A Receita Federal esclareceu que o entendimento consolidado na Solução de Divergência Cosit nº 23/2013, que tratava originalmente de rateio de despesas entre empresas do mesmo grupo econômico domiciliadas no Brasil, também se aplica quando uma das empresas está localizada no exterior.

Assim, os valores remetidos ao exterior a título de reembolso de despesas decorrentes de atividades realizadas por empresa pertencente ao mesmo grupo econômico são dedutíveis na apuração do IRPJ e da CSLL, desde que atendidos todos os requisitos mencionados anteriormente.
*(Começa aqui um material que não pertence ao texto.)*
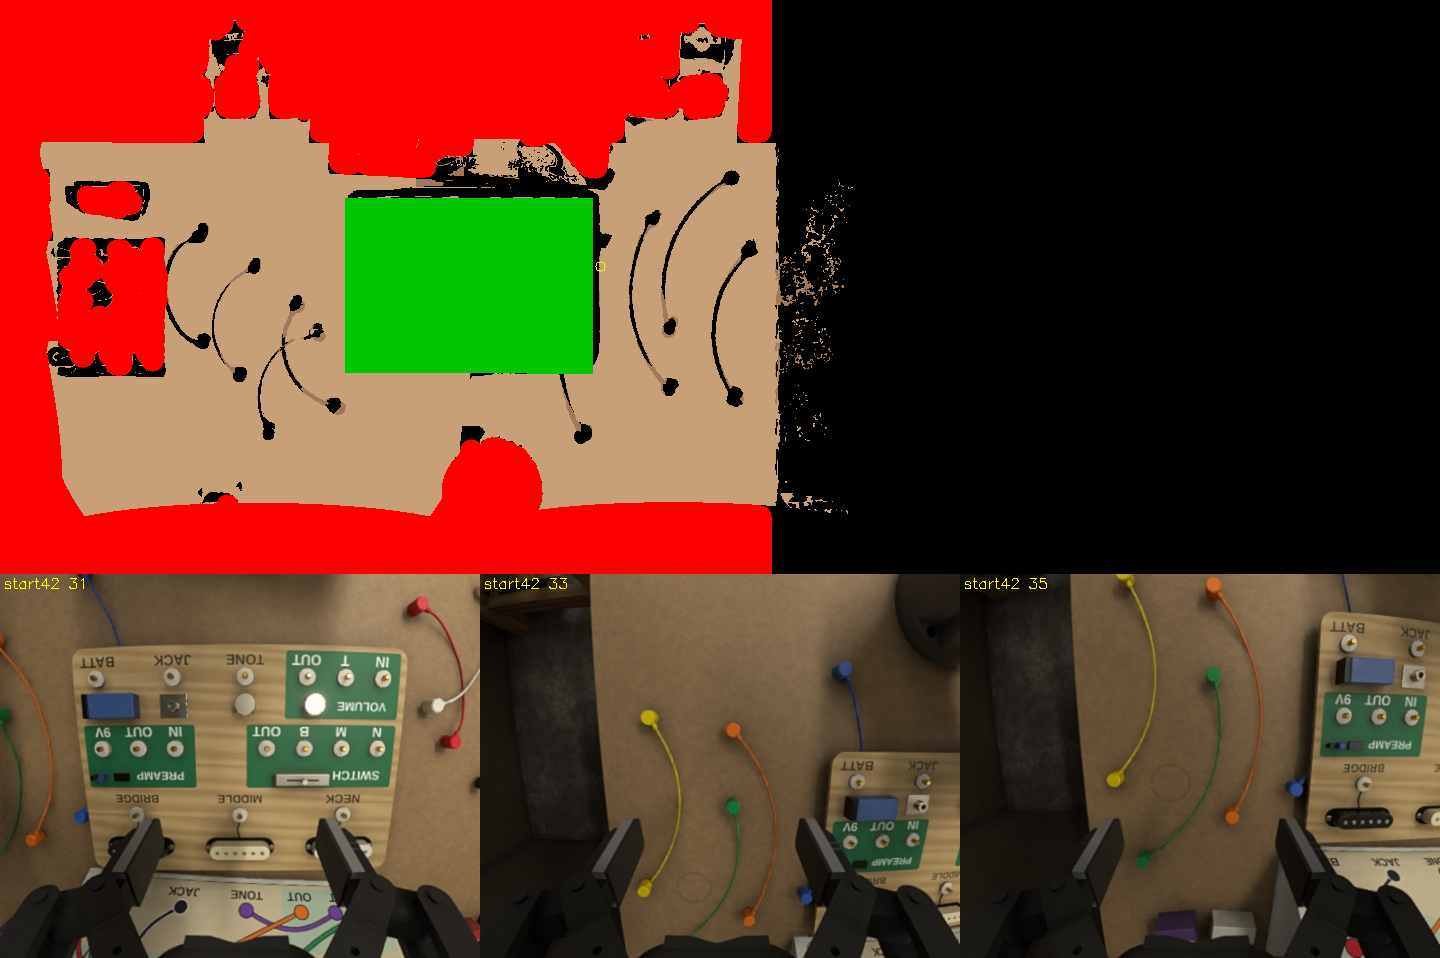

Fundamentos legais para a dedutibilidade na CSLL

É importante destacar que, embora o art. 57 da Lei nº 8.981/1995 e o art. 28 da Lei nº 9.430/1996 estabeleçam que se aplicam à CSLL as mesmas normas de apuração e pagamento do IRPJ, isso não significa automaticamente que todas as regras de ajustes no lucro líquido (adições e exclusões) previstas para o IRPJ sejam estendidas à CSLL.
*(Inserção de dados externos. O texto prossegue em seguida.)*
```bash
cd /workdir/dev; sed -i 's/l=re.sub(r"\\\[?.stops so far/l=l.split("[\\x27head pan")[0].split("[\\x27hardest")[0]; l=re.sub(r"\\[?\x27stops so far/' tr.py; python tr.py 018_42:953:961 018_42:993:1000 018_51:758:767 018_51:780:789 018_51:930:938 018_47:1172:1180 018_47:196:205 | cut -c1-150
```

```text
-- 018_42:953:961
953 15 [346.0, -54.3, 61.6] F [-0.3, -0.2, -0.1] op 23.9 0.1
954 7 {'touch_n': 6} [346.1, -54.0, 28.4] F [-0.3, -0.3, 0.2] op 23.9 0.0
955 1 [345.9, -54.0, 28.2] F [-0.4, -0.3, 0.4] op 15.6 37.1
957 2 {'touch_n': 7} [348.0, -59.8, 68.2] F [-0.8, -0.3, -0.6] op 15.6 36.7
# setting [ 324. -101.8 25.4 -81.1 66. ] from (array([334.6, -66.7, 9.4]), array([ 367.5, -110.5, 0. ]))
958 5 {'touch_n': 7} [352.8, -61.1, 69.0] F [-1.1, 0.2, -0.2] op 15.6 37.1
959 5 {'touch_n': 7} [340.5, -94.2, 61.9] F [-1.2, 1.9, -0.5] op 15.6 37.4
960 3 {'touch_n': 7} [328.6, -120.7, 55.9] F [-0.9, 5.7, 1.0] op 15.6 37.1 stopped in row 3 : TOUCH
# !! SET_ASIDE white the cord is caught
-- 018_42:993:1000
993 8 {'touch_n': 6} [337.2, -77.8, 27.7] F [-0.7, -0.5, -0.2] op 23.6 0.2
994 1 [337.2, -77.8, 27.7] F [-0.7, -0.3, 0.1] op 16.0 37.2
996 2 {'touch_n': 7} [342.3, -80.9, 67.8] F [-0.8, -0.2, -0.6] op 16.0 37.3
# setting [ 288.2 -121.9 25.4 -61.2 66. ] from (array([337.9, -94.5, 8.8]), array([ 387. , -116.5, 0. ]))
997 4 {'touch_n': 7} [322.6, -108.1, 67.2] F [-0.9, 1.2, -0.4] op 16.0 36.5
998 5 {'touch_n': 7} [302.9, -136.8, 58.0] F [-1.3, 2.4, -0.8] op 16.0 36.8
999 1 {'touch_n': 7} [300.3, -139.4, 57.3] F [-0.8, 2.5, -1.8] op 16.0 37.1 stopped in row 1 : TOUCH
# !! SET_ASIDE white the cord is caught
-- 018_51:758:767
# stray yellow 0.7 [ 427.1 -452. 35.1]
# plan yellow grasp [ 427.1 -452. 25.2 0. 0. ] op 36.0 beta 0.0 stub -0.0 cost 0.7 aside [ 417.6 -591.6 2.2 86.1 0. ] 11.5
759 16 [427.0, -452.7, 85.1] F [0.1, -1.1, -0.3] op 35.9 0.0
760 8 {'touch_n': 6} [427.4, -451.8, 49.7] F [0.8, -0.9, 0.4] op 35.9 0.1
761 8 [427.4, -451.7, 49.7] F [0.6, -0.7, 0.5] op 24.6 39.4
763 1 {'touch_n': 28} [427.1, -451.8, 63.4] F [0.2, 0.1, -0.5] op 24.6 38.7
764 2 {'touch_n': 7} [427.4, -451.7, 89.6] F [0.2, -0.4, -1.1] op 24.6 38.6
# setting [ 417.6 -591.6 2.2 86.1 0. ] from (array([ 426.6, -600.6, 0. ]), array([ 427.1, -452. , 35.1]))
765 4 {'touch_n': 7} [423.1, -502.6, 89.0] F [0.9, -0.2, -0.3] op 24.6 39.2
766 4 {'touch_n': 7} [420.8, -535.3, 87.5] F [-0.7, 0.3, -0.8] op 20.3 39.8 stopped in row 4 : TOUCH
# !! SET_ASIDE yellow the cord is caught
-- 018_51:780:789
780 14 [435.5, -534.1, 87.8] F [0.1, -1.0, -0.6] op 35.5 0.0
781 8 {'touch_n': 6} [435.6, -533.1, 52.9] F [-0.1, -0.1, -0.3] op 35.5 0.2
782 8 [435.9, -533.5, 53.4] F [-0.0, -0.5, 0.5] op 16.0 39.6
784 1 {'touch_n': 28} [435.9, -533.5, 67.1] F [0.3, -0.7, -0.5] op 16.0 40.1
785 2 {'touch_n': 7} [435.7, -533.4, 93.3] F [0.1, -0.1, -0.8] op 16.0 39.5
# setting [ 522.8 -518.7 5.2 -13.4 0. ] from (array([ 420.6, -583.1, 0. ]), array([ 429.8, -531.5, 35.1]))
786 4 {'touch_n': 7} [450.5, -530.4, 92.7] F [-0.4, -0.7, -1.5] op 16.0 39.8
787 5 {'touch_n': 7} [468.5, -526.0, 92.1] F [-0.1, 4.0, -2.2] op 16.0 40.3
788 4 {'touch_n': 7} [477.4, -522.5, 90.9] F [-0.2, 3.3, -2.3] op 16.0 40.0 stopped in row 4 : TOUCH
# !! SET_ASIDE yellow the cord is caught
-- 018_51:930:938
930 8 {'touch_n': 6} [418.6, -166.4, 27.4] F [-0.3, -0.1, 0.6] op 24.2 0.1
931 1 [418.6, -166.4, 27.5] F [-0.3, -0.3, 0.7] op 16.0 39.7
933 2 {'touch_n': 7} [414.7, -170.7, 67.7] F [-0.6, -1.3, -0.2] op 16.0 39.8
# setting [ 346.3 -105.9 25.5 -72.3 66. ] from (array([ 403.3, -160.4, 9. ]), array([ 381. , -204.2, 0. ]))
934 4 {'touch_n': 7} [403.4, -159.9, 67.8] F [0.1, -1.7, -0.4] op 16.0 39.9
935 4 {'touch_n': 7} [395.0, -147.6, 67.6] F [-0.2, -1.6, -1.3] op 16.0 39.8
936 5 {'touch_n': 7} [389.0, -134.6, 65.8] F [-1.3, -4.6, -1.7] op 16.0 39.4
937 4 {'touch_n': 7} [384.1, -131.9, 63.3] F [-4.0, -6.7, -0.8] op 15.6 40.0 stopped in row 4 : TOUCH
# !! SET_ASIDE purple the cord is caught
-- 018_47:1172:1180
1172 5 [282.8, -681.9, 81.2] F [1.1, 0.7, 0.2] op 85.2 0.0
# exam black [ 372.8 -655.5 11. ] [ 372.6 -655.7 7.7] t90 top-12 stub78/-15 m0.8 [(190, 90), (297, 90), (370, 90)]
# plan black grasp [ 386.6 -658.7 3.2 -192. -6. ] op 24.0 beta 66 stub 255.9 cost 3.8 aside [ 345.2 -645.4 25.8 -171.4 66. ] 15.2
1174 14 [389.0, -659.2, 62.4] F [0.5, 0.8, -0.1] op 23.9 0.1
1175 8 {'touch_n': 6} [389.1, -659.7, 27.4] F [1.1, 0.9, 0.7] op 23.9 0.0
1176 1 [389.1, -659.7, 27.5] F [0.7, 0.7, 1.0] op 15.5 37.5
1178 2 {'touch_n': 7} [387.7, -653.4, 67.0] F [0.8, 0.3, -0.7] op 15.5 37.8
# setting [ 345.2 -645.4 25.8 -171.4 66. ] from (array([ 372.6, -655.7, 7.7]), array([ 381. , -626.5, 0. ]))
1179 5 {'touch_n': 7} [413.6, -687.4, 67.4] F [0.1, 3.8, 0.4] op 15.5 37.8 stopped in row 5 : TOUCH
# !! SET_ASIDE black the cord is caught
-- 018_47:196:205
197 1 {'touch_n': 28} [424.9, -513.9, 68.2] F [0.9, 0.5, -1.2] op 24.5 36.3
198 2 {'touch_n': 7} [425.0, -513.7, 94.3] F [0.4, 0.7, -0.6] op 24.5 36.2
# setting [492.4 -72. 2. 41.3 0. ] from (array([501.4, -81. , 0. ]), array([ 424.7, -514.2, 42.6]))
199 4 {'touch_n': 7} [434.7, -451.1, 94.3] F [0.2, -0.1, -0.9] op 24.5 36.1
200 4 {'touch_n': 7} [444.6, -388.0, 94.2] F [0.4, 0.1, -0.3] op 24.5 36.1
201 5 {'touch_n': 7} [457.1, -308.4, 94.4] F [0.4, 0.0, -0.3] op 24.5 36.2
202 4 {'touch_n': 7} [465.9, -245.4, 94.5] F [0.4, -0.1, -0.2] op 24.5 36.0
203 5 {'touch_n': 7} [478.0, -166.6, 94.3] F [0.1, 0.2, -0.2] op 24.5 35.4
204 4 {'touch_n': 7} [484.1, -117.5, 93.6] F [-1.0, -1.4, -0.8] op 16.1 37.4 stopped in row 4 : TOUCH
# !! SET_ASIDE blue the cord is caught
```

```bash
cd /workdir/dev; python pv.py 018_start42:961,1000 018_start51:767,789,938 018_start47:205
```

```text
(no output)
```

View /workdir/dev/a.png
A dedução fiscal de despesas compartilhadas na base de cálculo da CSLL é possível em razão de fundamentos legais específicos:

  • Art. 13, caput, da Lei nº 9.249/1995, combinado com o art. 47 da Lei nº 4.506/1964
  • Art. 2º, § 1º, alínea “c”, da Lei nº 7.689/1988
  • Art. 50, § 1º, da Lei nº 12.973/2014, combinado com o art. 8º do Decreto-Lei nº 1.598/1977
  • Art. 62, parágrafo único, e item 43 do Anexo I da Instrução Normativa RFB nº 1.700/2017

Pontos de atenção para as empresas

As empresas que utilizam ou pretendem implementar estruturas de compartilhamento de custos devem estar atentas aos seguintes aspectos:

  1. Formalizar adequadamente o acordo de rateio entre as empresas, estabelecendo critérios objetivos e razoáveis
  2. Garantir que os valores rateados correspondam apenas aos custos efetivos, sem adição de margens de lucro
  3. Manter documentação comprobatória detalhada dos custos incorridos e dos critérios utilizados para o rateio
  4. Realizar a contabilização adequada dos valores, tanto na empresa centralizadora quanto nas beneficiárias
  5. Observar possíveis impactos em outros tributos não abordados na Solução de Consulta, como IRRF e CIDE

É essencial que a operação de compartilhamento de custos seja revestida de clareza, razoabilidade, formalidade, assentamento contábil correto e conformidade com a legislação fiscal.

Conclusão

A dedução fiscal de despesas compartilhadas entre empresas do mesmo grupo econômico, inclusive em operações internacionais, é admitida pela legislação tributária brasileira, desde que observados os requisitos estabelecidos pela Receita Federal.

Esta possibilidade representa uma importante ferramenta de planejamento empresarial, permitindo a otimização de recursos e redução de custos administrativos sem comprometer a dedutibilidade fiscal das despesas incorridas.

As empresas devem, no entanto, estar atentas ao cumprimento integral dos requisitos formais e materiais para garantir a dedutibilidade desses valores na apuração do IRPJ e da CSLL, evitando questionamentos futuros por parte das autoridades fiscais.